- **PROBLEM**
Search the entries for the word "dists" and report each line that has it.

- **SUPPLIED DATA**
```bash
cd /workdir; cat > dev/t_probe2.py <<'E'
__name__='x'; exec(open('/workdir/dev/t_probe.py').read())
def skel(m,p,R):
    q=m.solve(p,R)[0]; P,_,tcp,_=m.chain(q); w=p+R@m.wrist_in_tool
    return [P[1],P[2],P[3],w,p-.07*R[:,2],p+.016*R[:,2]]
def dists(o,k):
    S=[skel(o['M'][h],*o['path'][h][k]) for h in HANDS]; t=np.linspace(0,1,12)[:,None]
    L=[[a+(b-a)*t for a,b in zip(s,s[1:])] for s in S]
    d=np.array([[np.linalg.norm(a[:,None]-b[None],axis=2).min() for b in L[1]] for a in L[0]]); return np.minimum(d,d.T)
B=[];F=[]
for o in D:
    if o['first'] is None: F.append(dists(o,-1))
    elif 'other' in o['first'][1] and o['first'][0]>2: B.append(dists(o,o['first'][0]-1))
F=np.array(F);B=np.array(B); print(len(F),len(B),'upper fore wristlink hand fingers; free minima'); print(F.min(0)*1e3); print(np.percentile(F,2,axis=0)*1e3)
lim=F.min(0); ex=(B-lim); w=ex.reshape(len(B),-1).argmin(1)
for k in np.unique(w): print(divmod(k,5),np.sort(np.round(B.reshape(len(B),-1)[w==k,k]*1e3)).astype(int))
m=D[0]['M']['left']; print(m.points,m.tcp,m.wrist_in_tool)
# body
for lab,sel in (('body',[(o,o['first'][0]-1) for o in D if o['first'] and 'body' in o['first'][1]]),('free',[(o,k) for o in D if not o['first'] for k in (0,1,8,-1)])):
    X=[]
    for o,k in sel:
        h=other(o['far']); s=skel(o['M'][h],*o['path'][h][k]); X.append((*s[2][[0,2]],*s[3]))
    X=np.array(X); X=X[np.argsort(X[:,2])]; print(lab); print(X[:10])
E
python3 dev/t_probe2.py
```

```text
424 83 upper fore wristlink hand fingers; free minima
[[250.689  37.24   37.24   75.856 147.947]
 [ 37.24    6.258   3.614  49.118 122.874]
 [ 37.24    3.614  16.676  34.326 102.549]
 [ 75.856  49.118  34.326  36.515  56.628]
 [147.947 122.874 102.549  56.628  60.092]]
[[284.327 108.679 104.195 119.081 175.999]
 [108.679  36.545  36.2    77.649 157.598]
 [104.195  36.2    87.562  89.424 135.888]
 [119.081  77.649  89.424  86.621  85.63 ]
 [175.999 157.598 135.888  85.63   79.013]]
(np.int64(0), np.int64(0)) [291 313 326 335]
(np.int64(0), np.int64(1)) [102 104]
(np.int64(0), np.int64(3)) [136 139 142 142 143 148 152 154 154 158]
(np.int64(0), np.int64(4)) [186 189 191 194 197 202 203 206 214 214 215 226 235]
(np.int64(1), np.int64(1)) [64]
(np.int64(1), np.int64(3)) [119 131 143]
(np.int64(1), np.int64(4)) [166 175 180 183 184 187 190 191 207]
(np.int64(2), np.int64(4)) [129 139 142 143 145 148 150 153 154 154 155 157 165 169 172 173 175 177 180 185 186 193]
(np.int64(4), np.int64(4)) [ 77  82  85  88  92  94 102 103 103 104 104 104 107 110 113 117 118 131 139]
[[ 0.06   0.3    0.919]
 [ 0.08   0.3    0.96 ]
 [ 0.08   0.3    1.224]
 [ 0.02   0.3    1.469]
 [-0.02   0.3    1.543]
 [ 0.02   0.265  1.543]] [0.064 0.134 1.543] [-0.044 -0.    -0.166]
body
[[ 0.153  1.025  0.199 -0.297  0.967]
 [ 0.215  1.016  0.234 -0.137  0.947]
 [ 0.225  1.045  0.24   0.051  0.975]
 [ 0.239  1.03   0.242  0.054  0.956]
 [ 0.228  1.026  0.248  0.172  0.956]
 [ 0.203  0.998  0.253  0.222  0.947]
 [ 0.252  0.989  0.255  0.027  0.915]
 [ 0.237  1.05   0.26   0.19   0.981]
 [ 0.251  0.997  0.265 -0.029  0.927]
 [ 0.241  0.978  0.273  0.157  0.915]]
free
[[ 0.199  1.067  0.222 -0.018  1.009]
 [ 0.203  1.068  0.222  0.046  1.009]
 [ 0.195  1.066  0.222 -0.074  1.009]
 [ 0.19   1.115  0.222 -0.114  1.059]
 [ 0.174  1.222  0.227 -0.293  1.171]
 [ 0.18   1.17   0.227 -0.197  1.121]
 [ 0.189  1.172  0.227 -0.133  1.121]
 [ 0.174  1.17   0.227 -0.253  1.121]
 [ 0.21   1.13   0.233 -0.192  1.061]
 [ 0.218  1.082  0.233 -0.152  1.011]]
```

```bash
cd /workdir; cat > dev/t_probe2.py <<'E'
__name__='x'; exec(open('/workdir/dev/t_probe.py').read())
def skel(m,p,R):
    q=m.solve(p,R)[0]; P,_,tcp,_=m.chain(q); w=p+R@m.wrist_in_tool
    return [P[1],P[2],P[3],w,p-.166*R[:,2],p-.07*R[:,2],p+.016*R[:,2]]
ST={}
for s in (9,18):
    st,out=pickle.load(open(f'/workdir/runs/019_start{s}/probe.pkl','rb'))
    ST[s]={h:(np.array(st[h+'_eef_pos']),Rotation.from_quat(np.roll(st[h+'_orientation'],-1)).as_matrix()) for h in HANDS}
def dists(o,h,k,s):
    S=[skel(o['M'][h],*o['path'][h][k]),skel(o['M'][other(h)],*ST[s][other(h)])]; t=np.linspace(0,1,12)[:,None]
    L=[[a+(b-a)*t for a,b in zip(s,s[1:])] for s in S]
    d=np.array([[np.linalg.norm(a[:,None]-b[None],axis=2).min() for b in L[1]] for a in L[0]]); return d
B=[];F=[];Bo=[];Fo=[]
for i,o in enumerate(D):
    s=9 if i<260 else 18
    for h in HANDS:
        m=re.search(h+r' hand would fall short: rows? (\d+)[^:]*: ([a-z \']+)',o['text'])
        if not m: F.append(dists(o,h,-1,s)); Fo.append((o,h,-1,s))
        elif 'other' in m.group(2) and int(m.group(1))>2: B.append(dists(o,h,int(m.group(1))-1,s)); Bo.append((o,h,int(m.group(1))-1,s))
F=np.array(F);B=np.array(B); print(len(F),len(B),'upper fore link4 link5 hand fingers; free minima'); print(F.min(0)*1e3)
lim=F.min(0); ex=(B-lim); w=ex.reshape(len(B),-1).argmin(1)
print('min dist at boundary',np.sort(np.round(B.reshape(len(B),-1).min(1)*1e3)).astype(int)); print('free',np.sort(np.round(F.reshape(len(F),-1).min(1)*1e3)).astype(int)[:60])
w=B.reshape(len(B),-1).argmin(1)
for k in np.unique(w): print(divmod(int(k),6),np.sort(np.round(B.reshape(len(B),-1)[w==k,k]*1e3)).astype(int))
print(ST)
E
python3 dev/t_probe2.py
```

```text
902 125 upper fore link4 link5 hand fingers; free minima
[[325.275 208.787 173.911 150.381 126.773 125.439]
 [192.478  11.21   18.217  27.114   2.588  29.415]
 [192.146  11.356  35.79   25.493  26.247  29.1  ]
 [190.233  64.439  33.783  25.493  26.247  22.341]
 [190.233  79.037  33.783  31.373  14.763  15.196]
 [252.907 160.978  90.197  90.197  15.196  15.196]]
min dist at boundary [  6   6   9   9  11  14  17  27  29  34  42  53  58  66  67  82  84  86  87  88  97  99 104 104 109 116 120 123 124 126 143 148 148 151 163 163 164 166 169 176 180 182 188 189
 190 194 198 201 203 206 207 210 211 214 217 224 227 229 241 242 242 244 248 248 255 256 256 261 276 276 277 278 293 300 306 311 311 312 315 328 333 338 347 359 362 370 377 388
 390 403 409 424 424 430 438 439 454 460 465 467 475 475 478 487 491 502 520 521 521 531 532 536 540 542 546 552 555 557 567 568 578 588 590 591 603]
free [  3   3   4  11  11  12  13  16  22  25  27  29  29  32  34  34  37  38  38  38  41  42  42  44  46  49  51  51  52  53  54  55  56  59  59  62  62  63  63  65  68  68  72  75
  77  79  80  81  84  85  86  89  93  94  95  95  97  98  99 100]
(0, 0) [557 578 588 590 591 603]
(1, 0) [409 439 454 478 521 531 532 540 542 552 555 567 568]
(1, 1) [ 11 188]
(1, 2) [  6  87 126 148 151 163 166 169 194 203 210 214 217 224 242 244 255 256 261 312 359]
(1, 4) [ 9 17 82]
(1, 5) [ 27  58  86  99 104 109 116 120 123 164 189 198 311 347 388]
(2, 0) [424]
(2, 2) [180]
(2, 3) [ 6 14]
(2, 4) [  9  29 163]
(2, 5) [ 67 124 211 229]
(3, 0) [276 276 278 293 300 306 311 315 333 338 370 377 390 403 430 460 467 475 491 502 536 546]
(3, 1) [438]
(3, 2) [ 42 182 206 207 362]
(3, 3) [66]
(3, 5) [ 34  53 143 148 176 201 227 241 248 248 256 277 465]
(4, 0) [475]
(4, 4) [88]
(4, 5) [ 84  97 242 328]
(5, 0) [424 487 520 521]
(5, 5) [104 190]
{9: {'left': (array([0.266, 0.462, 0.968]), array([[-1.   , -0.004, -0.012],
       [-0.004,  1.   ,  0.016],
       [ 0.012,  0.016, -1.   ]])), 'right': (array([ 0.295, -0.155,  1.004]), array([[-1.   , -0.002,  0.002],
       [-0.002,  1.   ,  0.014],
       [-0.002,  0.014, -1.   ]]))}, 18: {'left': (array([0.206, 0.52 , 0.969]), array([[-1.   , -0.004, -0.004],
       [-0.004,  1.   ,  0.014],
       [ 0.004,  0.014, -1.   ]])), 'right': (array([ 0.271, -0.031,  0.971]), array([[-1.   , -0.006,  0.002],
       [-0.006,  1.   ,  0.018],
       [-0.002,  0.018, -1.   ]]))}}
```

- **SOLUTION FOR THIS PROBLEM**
def dists(o,k):
    if o['first'] is None: F.append(dists(o,-1))
    elif 'other' in o['first'][1] and o['first'][0]>2: B.append(dists(o,o['first'][0]-1))
def dists(o,h,k,s):
        if not m: F.append(dists(o,h,-1,s)); Fo.append((o,h,-1,s))
        elif 'other' in m.group(2) and int(m.group(1))>2: B.append(dists(o,h,int(m.group(1))-1,s)); Bo.append((o,h,int(m.group(1))-1,s))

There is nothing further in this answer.